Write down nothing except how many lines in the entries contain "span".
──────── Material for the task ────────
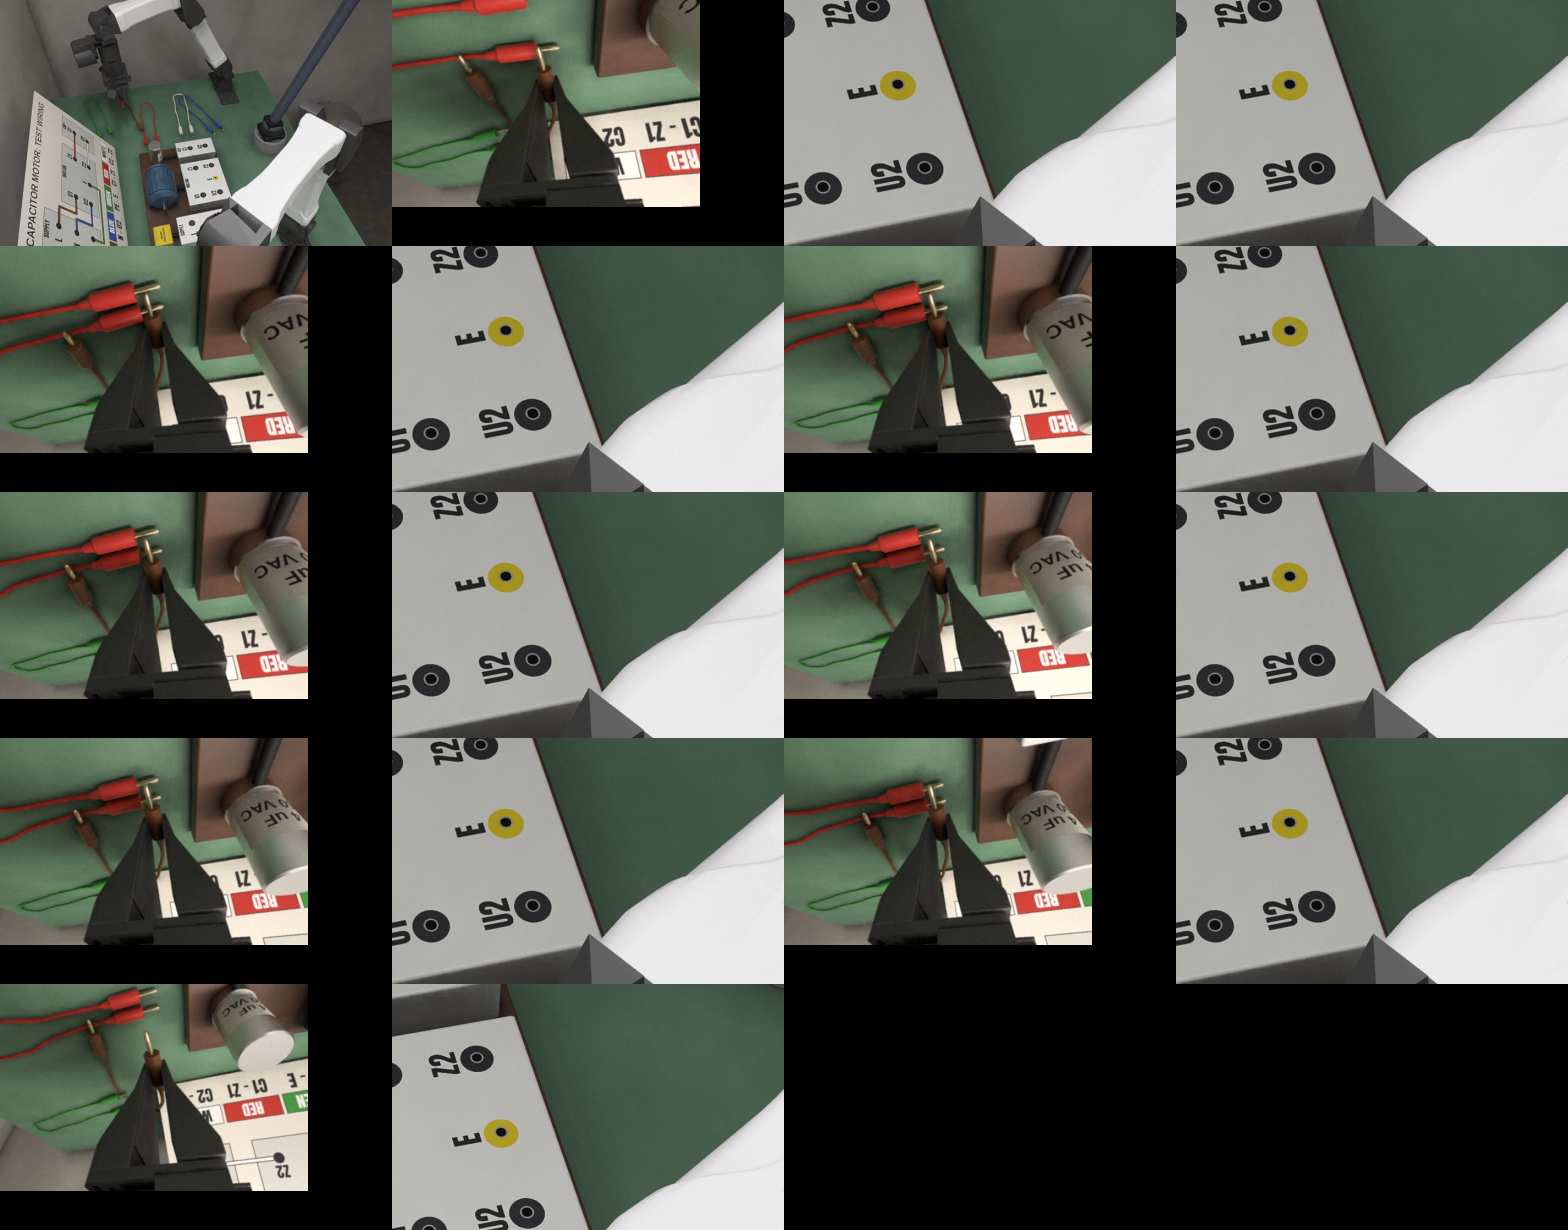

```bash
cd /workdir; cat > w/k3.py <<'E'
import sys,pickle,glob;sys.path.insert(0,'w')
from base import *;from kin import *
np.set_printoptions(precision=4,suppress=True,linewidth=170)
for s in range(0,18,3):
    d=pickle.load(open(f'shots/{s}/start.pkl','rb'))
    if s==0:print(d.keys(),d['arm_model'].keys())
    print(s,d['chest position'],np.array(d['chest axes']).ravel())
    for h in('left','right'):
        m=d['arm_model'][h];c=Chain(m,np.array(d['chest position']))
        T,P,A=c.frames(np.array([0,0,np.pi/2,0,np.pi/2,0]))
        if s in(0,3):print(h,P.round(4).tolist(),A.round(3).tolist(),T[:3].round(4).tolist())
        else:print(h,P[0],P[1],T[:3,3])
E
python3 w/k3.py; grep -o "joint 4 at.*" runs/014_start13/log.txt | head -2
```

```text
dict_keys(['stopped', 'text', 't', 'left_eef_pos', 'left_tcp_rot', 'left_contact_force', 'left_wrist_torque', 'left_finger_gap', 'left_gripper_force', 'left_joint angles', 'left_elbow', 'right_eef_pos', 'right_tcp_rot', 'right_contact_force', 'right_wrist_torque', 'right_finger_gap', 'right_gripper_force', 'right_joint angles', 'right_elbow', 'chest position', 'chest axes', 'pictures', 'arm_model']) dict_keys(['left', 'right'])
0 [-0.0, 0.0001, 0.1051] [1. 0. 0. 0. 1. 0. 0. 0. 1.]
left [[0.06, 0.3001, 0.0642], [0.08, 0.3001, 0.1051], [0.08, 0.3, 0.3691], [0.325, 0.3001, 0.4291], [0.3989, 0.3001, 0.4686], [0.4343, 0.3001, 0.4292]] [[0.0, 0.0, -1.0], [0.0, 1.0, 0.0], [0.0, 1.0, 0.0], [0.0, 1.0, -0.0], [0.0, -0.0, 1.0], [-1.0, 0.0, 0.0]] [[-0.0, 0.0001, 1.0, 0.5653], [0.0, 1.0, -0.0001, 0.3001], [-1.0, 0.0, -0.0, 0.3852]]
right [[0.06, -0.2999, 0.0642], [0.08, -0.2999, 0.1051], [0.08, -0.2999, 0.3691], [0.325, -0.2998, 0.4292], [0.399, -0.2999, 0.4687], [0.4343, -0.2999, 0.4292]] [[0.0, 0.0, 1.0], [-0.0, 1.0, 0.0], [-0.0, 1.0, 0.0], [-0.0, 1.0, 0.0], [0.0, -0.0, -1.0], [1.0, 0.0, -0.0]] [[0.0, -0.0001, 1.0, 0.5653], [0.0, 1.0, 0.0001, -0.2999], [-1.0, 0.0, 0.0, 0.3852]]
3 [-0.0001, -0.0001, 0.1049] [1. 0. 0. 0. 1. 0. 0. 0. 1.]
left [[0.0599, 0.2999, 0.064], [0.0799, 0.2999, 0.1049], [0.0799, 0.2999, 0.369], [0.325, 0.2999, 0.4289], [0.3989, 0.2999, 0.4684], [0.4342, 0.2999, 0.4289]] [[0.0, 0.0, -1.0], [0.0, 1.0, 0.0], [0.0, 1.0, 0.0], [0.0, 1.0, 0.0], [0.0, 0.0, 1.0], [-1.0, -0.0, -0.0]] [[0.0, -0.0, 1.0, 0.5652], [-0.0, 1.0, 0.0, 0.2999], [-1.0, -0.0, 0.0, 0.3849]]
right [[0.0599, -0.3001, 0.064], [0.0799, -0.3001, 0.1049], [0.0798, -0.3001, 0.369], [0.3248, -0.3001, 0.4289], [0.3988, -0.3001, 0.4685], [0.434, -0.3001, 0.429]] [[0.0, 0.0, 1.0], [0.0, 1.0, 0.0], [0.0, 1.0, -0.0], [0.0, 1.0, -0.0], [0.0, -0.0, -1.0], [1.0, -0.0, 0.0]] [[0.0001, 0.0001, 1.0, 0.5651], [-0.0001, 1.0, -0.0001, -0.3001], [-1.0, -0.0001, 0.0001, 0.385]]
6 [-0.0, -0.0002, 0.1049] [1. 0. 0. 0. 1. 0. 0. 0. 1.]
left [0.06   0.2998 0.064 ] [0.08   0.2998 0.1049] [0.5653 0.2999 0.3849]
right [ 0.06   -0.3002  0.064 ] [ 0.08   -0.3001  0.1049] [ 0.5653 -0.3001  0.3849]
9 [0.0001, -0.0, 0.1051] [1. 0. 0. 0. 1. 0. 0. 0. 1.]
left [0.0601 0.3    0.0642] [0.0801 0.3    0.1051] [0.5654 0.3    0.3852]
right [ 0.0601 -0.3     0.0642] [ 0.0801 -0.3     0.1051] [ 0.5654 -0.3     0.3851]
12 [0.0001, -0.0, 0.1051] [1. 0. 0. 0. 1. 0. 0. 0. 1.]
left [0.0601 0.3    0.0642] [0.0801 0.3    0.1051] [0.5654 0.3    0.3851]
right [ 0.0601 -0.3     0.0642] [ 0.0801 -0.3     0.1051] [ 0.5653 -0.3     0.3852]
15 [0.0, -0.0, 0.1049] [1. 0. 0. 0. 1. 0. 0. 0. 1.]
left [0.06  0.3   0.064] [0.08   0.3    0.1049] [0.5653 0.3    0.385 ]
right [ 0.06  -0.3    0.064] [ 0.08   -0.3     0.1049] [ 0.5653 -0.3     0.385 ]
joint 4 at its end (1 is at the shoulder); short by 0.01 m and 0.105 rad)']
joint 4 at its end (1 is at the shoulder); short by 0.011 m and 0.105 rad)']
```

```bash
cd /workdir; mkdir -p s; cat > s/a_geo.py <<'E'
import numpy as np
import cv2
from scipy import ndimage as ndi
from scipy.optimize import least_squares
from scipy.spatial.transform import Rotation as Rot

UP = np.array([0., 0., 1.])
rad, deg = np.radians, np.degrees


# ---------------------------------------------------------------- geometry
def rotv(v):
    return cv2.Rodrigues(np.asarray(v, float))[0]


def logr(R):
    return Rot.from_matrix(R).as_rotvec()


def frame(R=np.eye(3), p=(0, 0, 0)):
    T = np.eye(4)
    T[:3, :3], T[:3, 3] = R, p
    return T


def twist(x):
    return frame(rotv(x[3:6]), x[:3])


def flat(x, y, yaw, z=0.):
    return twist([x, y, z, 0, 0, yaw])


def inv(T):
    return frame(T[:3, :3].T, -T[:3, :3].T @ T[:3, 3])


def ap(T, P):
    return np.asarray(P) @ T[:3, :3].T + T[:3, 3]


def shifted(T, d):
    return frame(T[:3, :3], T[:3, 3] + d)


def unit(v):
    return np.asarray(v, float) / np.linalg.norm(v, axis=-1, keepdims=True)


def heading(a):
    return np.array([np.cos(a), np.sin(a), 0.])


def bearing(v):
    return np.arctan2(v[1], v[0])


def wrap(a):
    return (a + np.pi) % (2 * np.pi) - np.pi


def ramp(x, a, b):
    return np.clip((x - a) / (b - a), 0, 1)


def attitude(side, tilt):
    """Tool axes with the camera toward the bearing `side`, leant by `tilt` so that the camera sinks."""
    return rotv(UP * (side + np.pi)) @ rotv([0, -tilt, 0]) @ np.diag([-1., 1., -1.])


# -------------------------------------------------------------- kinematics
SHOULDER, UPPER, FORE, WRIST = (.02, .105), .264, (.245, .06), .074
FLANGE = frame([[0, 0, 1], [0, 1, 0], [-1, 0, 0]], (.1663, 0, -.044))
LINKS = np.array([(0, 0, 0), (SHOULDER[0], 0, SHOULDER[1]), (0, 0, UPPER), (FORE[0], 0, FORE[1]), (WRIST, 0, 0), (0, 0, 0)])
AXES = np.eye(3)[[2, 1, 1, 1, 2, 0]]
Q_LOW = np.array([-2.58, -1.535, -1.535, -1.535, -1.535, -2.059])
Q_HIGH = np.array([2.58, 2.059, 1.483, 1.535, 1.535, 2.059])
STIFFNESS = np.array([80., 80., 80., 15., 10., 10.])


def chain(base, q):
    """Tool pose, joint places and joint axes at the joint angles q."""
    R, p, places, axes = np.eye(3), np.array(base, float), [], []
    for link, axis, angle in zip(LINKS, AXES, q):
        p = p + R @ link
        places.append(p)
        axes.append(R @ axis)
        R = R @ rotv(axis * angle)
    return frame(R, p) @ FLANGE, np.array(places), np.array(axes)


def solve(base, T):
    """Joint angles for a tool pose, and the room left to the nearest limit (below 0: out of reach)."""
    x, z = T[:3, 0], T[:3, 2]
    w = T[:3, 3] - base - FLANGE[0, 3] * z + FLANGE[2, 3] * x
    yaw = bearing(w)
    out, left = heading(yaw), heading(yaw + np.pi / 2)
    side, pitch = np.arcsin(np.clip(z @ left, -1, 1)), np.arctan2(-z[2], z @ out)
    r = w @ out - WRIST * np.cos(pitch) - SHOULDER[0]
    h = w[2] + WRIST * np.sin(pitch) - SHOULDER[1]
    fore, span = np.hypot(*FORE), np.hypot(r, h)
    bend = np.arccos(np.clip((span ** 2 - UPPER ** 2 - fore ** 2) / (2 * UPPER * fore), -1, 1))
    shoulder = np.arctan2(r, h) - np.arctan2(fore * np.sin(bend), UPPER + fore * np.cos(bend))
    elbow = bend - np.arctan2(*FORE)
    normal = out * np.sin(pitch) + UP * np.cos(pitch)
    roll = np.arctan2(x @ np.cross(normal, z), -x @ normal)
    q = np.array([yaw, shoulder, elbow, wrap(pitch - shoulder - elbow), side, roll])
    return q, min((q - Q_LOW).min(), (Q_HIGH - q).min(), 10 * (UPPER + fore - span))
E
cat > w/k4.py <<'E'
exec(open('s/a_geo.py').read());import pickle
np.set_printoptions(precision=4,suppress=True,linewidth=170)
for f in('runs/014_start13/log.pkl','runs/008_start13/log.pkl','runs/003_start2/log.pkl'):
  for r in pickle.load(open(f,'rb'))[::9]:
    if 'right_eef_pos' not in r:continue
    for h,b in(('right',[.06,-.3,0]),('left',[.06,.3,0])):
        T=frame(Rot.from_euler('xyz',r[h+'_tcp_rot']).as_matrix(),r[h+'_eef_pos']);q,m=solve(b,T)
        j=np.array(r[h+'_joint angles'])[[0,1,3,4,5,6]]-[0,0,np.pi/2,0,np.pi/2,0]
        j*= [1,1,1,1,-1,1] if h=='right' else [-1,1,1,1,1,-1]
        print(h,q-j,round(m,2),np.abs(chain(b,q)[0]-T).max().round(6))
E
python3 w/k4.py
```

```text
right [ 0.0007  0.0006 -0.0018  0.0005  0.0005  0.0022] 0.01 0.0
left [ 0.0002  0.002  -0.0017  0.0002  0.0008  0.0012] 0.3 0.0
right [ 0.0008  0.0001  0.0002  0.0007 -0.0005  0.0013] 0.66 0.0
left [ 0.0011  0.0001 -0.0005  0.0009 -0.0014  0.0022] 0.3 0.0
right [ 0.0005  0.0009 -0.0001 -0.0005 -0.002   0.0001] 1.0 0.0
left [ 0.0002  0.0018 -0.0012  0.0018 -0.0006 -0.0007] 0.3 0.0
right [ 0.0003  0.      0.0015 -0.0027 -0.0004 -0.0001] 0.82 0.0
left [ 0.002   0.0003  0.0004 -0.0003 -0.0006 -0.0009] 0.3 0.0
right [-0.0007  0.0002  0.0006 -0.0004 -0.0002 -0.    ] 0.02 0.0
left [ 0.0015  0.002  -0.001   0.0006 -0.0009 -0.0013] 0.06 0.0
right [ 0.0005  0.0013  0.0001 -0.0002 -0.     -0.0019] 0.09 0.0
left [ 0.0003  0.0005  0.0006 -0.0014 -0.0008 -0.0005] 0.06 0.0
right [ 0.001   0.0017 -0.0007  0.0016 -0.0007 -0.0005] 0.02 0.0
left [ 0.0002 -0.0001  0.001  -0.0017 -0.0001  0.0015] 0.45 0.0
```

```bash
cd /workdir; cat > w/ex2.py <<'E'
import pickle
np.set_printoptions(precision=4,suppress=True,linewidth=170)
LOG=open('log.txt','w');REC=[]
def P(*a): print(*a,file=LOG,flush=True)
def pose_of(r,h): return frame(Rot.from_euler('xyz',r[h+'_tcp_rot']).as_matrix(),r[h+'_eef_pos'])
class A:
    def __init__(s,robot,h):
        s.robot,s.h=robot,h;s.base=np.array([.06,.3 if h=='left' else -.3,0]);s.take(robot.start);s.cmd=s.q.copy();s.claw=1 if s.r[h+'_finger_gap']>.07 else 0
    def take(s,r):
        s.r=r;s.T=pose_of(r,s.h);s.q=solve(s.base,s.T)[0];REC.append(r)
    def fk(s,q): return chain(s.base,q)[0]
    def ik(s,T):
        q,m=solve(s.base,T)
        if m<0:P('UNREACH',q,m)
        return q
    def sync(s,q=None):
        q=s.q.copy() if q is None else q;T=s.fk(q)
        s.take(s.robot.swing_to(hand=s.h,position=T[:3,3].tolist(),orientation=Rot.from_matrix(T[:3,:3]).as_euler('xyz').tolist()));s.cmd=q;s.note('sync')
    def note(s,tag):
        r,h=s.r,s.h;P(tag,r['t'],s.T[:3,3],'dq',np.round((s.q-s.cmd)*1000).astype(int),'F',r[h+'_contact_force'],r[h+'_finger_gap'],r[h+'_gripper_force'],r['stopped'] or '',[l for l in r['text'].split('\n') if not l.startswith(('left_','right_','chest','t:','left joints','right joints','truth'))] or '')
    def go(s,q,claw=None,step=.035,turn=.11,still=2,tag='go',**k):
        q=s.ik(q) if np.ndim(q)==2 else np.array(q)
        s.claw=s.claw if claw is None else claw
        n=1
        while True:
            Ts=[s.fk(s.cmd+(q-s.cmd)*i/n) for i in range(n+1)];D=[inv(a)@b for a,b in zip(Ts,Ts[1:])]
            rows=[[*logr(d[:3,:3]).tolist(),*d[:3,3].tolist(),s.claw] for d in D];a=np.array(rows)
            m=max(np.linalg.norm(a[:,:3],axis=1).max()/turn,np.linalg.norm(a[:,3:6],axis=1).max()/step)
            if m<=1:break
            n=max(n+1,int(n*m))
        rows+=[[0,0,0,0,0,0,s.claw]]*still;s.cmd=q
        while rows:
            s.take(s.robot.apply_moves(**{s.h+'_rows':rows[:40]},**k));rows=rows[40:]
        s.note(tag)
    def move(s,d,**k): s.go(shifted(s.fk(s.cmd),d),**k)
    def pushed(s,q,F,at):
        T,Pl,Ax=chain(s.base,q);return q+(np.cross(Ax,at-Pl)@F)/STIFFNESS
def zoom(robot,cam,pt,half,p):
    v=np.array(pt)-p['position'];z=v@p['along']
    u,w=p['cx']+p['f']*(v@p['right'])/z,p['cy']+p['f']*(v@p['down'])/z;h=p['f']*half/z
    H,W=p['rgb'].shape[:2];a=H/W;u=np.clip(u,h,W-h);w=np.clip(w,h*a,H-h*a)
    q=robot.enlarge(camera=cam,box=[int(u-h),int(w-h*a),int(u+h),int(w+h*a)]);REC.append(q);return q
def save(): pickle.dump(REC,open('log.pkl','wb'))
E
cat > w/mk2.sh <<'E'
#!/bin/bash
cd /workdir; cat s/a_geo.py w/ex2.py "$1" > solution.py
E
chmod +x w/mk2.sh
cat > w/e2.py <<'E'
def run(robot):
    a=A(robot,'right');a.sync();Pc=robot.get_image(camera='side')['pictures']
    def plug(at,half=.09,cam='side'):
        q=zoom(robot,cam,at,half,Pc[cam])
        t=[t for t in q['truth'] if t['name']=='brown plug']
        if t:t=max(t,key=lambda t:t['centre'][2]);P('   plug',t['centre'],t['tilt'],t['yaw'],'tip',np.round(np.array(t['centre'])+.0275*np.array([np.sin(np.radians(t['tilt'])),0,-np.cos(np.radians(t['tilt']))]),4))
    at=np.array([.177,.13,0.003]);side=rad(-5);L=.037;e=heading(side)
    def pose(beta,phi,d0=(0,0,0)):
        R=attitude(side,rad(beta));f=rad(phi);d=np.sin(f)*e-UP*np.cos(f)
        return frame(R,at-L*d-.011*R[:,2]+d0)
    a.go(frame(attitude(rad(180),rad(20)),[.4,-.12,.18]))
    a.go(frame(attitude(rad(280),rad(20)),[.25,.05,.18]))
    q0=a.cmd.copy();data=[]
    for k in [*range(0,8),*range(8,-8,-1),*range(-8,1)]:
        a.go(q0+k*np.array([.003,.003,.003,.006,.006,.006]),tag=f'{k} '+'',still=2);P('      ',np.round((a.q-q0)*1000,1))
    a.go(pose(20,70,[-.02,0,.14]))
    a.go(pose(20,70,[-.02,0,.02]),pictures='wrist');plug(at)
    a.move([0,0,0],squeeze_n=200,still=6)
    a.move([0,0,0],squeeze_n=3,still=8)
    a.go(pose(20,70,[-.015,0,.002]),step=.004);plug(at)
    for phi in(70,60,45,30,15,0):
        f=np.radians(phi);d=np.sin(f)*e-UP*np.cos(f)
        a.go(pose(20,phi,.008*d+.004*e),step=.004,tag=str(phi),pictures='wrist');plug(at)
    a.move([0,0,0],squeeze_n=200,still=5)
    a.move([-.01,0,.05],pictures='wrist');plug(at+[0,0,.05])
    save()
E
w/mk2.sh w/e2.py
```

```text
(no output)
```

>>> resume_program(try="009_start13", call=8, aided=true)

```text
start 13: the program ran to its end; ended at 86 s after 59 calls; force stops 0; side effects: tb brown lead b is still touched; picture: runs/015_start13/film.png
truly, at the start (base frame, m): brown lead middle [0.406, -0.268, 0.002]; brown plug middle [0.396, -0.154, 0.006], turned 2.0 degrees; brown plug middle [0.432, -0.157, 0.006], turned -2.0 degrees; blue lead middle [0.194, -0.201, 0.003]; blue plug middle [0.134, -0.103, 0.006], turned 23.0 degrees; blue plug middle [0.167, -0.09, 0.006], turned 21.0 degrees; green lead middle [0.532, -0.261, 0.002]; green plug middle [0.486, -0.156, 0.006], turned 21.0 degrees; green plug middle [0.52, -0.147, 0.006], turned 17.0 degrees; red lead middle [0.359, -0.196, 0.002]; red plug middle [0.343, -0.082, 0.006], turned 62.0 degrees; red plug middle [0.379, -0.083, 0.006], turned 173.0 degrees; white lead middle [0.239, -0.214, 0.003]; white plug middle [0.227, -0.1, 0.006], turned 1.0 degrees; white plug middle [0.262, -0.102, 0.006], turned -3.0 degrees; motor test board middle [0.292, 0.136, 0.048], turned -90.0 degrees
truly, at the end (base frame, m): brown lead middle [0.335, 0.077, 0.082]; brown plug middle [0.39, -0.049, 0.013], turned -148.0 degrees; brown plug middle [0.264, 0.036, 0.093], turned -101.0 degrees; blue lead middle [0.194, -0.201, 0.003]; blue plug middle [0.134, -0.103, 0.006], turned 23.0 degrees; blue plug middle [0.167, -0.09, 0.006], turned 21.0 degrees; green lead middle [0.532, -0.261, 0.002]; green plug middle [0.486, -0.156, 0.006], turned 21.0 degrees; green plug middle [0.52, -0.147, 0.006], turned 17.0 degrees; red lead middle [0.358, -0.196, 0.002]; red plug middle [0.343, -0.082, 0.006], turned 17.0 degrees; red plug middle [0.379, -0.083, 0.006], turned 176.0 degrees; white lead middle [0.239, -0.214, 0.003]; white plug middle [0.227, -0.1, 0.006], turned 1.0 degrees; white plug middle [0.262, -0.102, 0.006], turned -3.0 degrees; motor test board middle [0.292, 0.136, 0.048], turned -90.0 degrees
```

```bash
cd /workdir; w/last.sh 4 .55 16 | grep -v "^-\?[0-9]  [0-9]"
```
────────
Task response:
3